La Justicia de General Pico, provincia de La Pampa, definió esta semana la situación procesal de dos hombres acusados de haber sustraído 250 mil dólares a un vecino de apellido Prada. El juez de control Alejandro Gilardenghi dispuso dos meses de prisión preventiva en una unidad carcelaria para Gonzalo Torres, mientras que fijó el mismo plazo de arresto domiciliario con monitoreo mediante tobillera electrónica para Claudio Arhex. La resolución quedó en un punto intermedio entre los pedidos formulados por la fiscalía y la querella, por un lado, y la defensa de los imputados, por el otro.

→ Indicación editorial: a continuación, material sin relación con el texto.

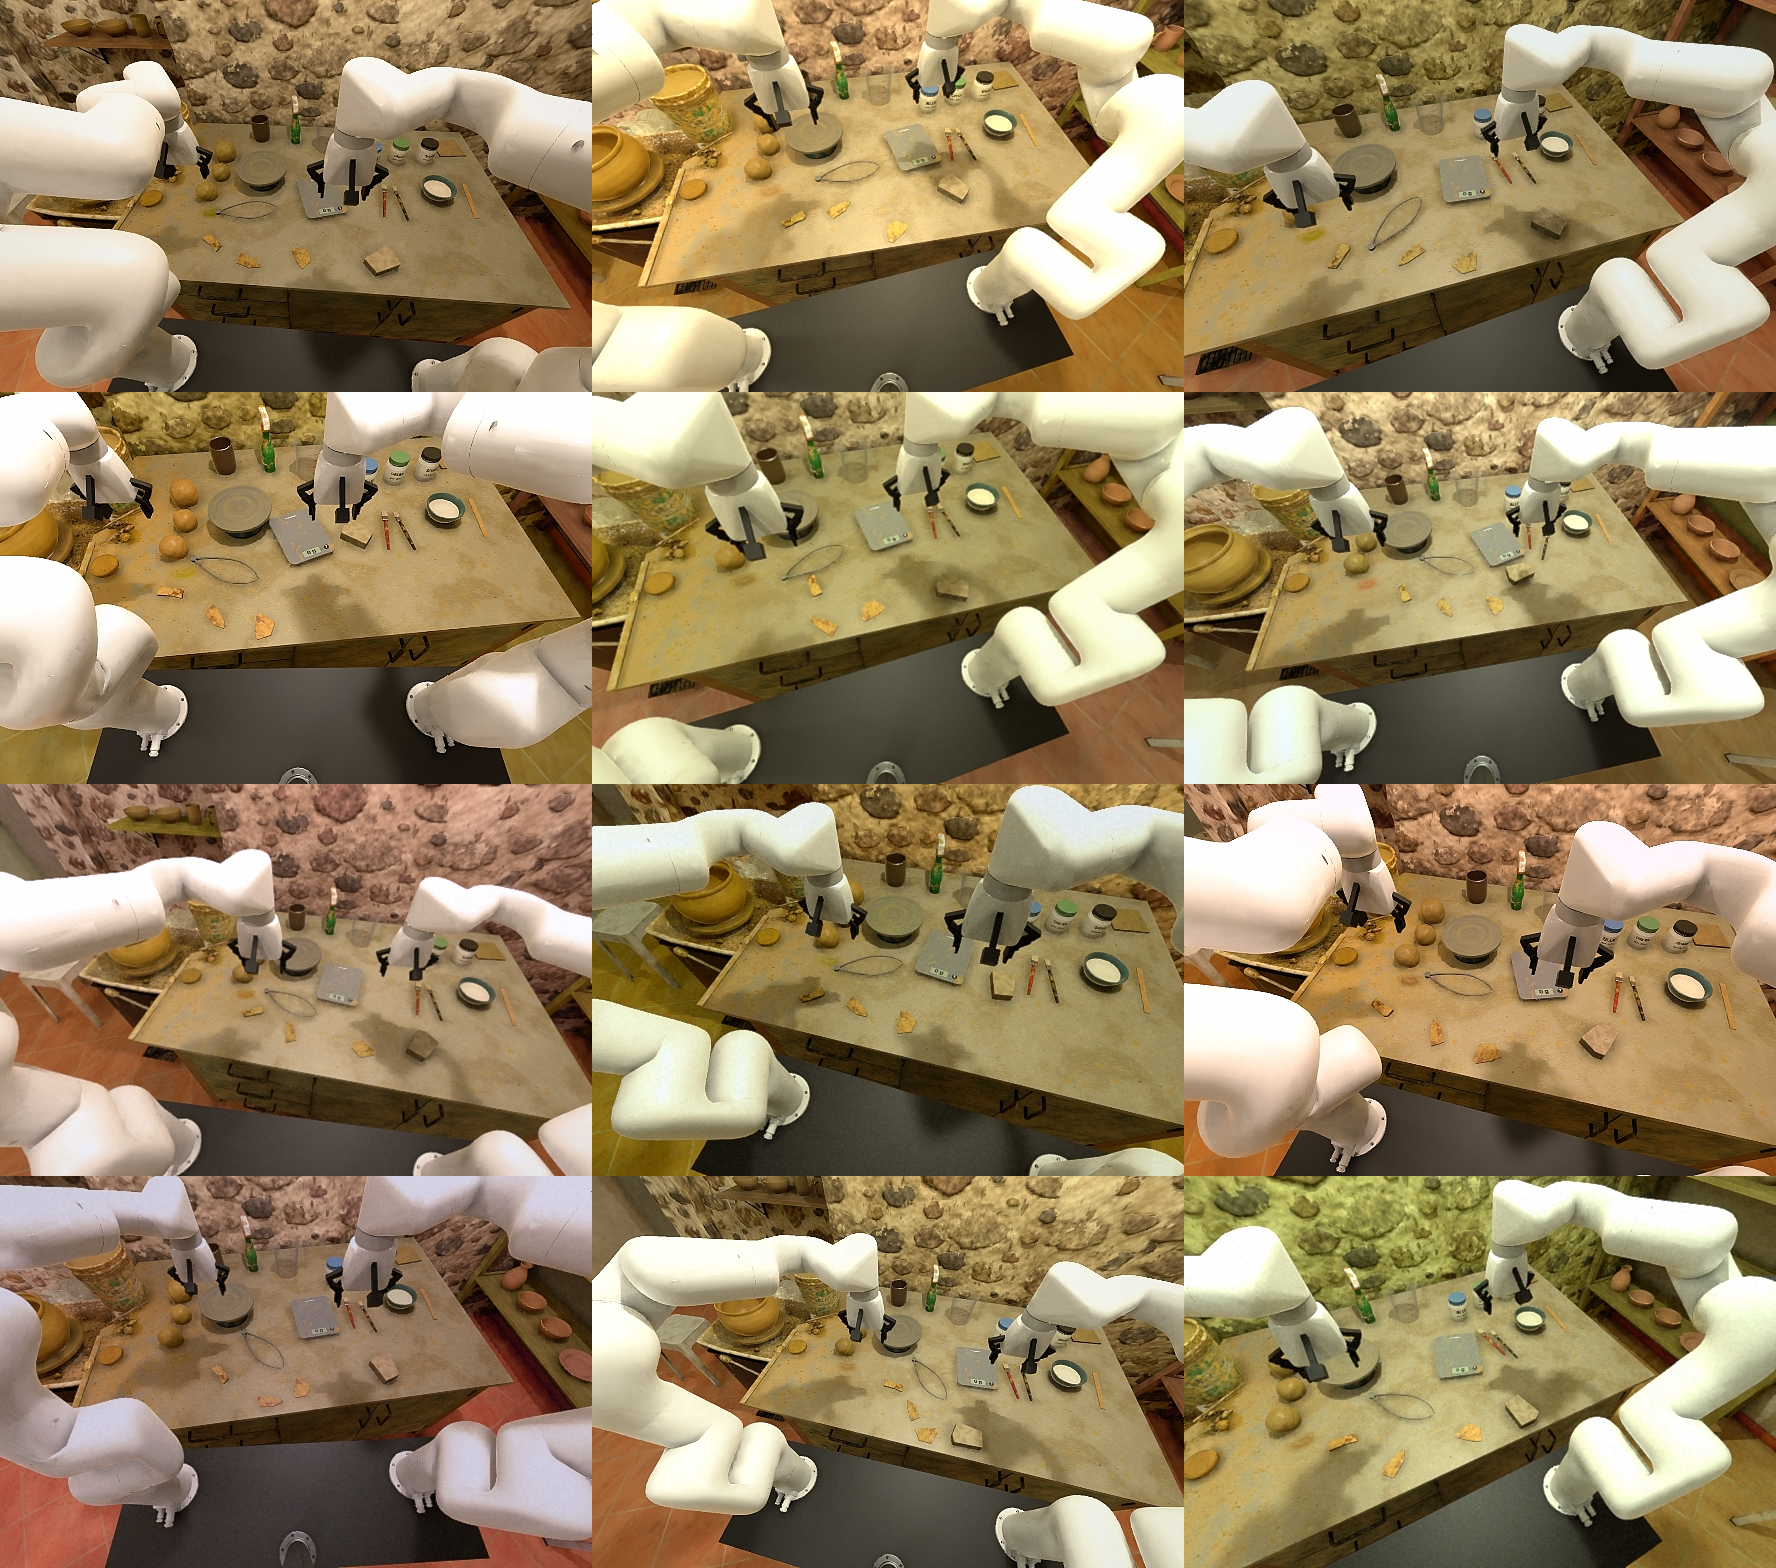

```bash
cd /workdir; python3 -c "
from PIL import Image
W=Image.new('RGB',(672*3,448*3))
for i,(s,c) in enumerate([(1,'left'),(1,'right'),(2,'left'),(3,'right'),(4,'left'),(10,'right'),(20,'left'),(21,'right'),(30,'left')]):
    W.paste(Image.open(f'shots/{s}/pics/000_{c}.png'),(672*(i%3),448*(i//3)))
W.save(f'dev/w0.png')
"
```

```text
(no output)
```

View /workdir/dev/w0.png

El hecho que dio origen a la causa ocurrió el 30 de junio pasado, cuando Prada se ausentó de su vivienda ubicada sobre la calle 7 entre 8 y 10, en General Pico. Al regresar, advirtió que una de las habitaciones estaba revuelta y constató la desaparición de varios sobres que en total contenían 250 mil dólares, suma que habría cobrado recientemente por la venta de un inmueble, sin que se registraran signos de aberturas forzadas. A partir de esa denuncia se inició la investigación penal preparatoria, que derivó en la detención de distintos sospechosos.
En el marco de la pesquisa ya se encontraba detenido Mauricio Bajo, señalado como presunto autor material del hecho y con antecedentes penales, imputado por el delito de hurto agravado por escalamiento. La investigación avanzó posteriormente sobre la participación de Torres y Arhex como coimputados, y fue su situación la que se analizó en la reciente audiencia de medidas de coerción.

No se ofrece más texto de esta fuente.